Question

排尿回数が少なく、病気かと心配

朝、起床時にトイレに行くのですが、(おしっこの出に)勢いがありません。また、朝に行ってから、仕事の日だと夕方までトイレに行くことはありません。意識して飲み物を飲んだりはしていますが、行きたくならないのです。以前、膀胱炎、尿管結石、腎盂腎炎になりました。冬になるととくに飲み物をとらなくなるため、心配です。何か病気かと考えてしまいます。

女性/40代

2022/01/28

Answer

1日の排尿回数が少ないので病気を心配なさっているのですね。排尿は生理的な現象ですが、異常を自覚しやすい症状の1つでもあります。今回は排尿についてご説明しましょう。


尿の生成と排せつに関係する腎臓、尿管、膀胱、尿道の臓器を尿路系といいます。腎臓は尿の生成を、尿管から尿道までの尿路は尿を輸送する機能を果たしています。


腎臓は、尿を生成して体液(血液や組織液)の水分量やその成分などの調整機能も担っています。腎臓や尿路に重い病気が起こると、からだの中の水分や電解質のバランスが乱れ、体内に水分がたまってむくんだり、過剰に水分や塩分が排泄され、脱水状態になります。

尿路系の問題は、初期は自覚症状がないことも多く、尿検査で病気が発見されることはよくあります。


尿量や回数が少ないと感じたときはまず、1日の排尿量と回数を確かめてみましょう。1日の尿量は条件によって変化しますが、成人の平均的な尿量は1000~1500mℓです。尿は体内の老廃物を排せつする大切な役目があるので、最低でも日に500 mℓ以上の排尿が必要です。1日50 mℓ 以下は、無尿という非常に悪い状態です。排尿の回数に関係なく1日の尿量が少ない場合は健康面の注意が必要です。500ml以下は「乏尿(ぼうにょう)」と呼び、健康に影響する状態です。

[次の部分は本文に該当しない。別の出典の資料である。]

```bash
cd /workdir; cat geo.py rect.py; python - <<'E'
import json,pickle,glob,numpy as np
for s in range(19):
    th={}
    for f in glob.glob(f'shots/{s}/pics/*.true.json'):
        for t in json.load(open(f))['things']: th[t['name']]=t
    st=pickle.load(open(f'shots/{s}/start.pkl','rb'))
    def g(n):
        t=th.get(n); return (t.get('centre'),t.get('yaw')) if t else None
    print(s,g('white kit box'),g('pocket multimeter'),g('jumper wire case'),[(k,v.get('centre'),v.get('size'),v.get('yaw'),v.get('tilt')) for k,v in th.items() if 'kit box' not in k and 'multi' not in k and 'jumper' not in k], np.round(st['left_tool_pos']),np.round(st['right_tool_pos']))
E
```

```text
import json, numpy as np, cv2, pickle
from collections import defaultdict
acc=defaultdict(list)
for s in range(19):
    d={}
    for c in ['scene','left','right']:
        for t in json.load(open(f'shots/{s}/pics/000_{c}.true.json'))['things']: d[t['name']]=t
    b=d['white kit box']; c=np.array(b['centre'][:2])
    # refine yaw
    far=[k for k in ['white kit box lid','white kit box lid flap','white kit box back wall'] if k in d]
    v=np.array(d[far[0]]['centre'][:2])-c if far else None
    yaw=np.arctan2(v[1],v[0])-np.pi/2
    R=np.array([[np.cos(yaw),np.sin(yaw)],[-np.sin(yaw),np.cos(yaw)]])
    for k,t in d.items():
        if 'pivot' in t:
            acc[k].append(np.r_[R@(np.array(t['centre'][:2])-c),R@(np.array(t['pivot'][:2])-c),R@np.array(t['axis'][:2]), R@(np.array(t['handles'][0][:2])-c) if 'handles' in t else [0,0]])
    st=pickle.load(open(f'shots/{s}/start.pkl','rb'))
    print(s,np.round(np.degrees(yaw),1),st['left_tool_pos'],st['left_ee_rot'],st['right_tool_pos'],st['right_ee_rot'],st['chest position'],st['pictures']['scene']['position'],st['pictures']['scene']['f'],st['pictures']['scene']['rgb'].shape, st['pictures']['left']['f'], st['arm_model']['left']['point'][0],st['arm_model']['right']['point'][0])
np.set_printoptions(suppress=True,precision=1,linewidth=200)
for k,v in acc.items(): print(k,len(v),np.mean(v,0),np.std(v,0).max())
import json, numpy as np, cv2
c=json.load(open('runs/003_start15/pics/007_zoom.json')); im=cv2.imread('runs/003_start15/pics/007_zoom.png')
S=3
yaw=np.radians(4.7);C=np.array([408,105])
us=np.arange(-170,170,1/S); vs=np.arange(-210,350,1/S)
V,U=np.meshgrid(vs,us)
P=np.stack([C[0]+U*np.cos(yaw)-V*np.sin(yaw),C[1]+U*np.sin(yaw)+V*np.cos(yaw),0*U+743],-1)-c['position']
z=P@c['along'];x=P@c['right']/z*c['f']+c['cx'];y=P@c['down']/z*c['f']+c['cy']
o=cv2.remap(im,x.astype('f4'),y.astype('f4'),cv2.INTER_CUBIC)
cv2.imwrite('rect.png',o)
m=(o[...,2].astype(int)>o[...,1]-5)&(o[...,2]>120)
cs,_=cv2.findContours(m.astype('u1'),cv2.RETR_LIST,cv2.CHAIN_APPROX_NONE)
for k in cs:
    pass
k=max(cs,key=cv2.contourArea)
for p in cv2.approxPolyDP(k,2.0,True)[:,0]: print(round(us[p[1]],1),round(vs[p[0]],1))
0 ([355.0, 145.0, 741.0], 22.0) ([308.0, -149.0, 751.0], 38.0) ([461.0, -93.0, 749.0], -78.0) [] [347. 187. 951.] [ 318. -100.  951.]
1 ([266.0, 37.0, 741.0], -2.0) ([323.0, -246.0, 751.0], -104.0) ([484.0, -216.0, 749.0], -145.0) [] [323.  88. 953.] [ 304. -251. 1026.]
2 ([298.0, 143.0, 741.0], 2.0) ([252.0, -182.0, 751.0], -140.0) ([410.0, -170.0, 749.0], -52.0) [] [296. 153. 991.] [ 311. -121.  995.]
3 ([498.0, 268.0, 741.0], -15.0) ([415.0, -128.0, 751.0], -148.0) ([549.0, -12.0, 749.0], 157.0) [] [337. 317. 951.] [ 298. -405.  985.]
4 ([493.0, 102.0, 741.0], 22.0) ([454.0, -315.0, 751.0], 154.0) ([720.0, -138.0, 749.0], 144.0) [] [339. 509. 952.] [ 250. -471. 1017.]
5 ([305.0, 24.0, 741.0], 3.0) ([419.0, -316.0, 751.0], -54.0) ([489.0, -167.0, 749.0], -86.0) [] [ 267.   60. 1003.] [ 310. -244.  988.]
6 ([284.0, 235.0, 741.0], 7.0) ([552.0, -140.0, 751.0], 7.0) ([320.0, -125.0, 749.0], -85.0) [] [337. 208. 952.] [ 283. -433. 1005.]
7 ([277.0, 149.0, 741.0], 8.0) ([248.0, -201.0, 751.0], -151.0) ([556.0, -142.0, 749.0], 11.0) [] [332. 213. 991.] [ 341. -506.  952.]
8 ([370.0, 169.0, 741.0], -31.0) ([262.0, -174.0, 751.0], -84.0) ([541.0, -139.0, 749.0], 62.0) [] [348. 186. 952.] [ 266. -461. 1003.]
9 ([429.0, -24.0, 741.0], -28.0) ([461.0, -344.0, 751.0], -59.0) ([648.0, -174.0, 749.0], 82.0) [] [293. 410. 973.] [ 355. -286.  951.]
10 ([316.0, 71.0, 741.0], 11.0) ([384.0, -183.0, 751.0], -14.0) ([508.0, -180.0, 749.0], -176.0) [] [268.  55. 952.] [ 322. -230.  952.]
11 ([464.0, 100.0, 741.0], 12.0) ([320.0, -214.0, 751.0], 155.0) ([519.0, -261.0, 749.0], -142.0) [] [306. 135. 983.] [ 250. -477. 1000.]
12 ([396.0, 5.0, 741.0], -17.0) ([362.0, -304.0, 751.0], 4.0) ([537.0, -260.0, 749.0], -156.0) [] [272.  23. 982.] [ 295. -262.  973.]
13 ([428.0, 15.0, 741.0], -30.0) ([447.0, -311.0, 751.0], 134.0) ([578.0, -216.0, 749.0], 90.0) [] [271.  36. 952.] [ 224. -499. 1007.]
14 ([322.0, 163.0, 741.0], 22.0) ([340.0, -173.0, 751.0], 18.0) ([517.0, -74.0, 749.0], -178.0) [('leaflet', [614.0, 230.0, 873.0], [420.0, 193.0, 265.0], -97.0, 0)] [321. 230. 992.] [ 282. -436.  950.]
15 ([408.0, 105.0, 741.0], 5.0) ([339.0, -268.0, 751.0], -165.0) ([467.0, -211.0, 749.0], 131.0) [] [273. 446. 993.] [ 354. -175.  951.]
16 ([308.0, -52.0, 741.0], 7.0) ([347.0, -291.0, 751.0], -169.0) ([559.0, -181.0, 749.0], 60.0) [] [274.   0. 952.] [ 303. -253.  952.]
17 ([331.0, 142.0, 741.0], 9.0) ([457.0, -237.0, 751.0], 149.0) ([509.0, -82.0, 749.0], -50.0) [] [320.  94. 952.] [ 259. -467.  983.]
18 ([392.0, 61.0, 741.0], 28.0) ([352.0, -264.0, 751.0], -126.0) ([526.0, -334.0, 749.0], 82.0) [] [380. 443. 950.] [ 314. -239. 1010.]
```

尿量が1日500ml程度でも、元々摂取水分量が少なく、なかなかトイレに行けない運転手やサービス業などの方には、病気でなくてもこのようなケースが散見されます。


排尿量が少ないと、本来排せつされるはずの老廃物が体内にとどまり、水分を制限すると尿が濃縮され、尿中の成分が濃く、固まりやすくなります。これは、腎臓や尿管の結石の原因となり得ます。病気で水分制限の指示がある場合以外は、1日の尿量が1000〜1500mlになるよう、水分摂取することが望まれます。


また、排尿量が少なく、老廃物を含む濃い尿が膀胱にたまると、尿道口付近にある細菌などが尿道を逆行して膀胱に至り、膀胱炎を起こすことがあります。予防には、水分を十分にとり尿量を増やし排尿すること、内から外へ洗い流すことが大切です。


尿が出にくい、勢いが弱い、排尿にお腹に力を入れる必要がある、といった排尿時の症状は、膀胱から尿道出口への通過が妨げられ、膀胱がうまく収縮できない場合に起こります。生活に支障が出たり、気になる症状や排尿にまつわる心配が長く続く場合は、泌尿器科を受診し、背景に病気がないかを確かめるとよいでしょう。